(Trying to get my students to [re]cognize that words and images have multiple meanings and that, as creators of culture, as communicators of meaning/s, we need, we must, clarify what we mean when we seek to communicate a message. Thanks to Lazzarone on Cross-X forums for reminding me about this quote.)
Ecology, for example, is never ‘ecology as such’; it is always enchained in a specific series of equivalences: it can be conservative (advocating the return to balanced rural communities and traditional ways of life), statist (only a strong state regulation can save us from the impending catastrophe), socialist (the ultimate cause of ecological problems resides in the capitalist profit-orientated exploitation of natural resources), liberal-capitalist (one should include the damage to the environment in the price of the product, and thus leave the market to regulate the ecological balance), feminist (the exploitation of nature follows from the male attitude of domination), anarchic self-managerial (humanity can survive only if it reorganizes itself into small self-reliant communities that live in balance with nature), and so on.
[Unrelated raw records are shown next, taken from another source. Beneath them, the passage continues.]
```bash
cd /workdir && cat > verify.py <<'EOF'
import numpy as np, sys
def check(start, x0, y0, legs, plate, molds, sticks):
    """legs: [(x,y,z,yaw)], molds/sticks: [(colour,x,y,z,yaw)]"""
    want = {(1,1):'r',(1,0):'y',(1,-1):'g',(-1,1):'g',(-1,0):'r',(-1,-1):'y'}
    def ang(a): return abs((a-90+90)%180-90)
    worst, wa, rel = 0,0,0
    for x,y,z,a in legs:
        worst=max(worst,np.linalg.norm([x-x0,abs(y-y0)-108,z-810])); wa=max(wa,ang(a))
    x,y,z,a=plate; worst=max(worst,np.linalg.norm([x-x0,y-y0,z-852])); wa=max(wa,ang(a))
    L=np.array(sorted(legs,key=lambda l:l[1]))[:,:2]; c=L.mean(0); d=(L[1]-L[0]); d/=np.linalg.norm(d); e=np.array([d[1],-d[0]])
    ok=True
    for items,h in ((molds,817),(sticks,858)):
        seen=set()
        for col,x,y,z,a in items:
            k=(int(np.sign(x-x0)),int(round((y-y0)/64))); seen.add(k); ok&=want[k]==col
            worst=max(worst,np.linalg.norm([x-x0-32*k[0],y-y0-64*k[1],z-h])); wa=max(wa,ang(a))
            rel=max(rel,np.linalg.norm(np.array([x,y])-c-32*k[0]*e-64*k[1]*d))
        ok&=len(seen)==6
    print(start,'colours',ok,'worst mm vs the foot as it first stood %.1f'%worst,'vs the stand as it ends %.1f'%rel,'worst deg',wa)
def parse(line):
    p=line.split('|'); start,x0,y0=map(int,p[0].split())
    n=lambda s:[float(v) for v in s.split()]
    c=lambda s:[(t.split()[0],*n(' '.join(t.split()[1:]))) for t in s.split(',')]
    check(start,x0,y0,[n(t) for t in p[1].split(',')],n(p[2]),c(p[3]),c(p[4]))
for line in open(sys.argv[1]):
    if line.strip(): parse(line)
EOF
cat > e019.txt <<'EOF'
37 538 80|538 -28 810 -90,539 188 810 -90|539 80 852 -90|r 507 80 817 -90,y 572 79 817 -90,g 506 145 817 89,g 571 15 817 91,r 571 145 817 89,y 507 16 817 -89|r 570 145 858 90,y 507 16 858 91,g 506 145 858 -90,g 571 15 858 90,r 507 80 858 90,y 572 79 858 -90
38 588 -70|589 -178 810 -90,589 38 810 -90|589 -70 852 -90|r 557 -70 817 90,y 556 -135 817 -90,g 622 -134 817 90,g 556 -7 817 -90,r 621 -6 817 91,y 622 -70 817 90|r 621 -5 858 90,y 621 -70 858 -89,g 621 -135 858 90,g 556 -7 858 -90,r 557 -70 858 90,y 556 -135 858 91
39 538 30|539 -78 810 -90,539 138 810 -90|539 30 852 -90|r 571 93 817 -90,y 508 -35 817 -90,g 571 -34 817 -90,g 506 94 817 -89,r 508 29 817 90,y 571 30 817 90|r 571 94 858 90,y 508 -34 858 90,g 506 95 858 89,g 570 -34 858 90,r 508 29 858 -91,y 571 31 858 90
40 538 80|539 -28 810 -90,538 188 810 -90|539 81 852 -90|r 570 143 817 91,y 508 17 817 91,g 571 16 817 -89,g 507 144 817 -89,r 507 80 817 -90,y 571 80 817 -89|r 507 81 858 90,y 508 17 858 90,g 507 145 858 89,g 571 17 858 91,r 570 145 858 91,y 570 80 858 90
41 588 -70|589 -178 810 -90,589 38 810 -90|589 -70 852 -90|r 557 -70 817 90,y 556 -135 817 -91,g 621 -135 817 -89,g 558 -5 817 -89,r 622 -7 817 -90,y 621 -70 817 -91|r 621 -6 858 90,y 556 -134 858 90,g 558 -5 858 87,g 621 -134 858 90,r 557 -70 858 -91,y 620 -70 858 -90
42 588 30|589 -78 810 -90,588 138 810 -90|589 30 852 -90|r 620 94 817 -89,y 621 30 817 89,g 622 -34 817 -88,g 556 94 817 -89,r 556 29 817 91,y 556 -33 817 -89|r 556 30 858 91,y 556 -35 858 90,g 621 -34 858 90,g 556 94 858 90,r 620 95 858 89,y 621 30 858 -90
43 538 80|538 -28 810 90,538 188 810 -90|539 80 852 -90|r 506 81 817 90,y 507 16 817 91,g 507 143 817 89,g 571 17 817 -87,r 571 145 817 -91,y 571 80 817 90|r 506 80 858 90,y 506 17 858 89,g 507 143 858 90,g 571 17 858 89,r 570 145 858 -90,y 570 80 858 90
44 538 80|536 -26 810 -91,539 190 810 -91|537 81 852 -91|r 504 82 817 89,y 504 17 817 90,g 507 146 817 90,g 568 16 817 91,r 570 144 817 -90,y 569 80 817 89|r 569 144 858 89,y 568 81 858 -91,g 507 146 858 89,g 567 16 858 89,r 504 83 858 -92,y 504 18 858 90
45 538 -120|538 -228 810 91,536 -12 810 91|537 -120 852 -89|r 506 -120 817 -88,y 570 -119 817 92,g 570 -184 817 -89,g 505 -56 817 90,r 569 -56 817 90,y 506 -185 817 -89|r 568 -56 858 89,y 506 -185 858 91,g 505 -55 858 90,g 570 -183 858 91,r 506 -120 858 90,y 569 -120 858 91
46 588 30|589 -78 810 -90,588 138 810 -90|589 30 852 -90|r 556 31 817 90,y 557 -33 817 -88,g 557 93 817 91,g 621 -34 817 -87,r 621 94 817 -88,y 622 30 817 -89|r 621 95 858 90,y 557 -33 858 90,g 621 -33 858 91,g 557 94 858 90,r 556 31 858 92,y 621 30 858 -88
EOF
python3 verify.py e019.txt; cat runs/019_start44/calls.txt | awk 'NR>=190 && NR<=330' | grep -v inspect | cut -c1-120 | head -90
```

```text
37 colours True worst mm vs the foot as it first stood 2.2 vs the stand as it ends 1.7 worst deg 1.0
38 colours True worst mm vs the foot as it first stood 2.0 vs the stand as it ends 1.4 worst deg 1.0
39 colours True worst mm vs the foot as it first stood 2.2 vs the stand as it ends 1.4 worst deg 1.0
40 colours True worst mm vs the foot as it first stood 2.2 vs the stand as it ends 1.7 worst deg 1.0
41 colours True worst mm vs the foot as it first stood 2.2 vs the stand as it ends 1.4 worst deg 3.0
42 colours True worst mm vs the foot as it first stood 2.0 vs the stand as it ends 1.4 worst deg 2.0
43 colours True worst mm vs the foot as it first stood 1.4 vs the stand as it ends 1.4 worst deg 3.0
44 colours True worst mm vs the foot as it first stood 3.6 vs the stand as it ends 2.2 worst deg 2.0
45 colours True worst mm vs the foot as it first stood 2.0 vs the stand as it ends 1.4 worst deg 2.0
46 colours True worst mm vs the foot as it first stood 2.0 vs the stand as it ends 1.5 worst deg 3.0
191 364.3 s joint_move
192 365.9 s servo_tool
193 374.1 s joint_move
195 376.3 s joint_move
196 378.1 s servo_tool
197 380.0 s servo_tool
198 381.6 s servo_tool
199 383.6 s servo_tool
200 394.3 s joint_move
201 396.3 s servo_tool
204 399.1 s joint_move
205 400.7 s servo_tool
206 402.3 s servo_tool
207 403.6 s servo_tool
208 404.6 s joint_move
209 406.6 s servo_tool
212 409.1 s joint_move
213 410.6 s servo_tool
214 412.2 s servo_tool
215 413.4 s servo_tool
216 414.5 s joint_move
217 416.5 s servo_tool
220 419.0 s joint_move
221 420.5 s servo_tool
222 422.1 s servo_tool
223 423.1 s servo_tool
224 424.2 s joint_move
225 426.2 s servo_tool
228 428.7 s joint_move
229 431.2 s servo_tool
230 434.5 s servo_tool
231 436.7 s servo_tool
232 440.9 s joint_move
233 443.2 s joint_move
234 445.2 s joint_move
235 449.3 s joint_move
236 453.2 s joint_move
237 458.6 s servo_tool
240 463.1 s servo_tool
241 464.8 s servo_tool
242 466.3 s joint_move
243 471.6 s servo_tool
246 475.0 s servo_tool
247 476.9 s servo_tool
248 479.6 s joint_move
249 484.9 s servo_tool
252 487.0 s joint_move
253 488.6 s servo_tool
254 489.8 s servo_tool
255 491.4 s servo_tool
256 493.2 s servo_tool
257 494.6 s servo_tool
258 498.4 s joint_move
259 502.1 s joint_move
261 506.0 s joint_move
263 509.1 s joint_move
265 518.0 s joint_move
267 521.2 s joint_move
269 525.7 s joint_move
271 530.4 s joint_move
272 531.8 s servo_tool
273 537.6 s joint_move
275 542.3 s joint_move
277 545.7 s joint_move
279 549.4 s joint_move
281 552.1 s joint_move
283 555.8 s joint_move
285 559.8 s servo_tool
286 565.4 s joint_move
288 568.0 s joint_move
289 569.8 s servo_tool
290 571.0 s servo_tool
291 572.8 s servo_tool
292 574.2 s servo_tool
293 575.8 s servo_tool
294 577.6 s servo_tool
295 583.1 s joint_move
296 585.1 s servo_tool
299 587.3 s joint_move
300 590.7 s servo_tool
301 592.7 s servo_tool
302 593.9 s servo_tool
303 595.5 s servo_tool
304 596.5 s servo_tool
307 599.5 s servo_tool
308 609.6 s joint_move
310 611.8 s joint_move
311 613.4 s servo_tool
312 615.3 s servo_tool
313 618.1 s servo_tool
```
The point, of course, is that none of these enchainments is in itself ‘true’, inscribed in the very nature of the ecological problematic: which discourse will succeed in ‘appropriating’ ecology depends on the fight for discursive hegemony, whose outcome is not guaranteed by any underlying necessity of ‘natural alliance’. The other inevitable consequence of such a notion of hegemonic articulation is that statist, conservative, socialist, and so on, inscription of ecology does not designate a secondary connotation that supplements its primary ‘literal’ meaning: as Derrida would have put it, this supplement retroactively (re)defines the very nature of ‘literal’ identity—a conservative enchainment, for example, throws a specific light on the ecological problematic itself (‘owing to his false arrogance, man forsook his roots in the natural order’, etc.).
Žižek, Slavoj. “The Spectre of Ideology.” The Žižek Reader. ed. Elizabeth Wright and Edmond Wright. Malden, MA: Blackwell, 1999: 65.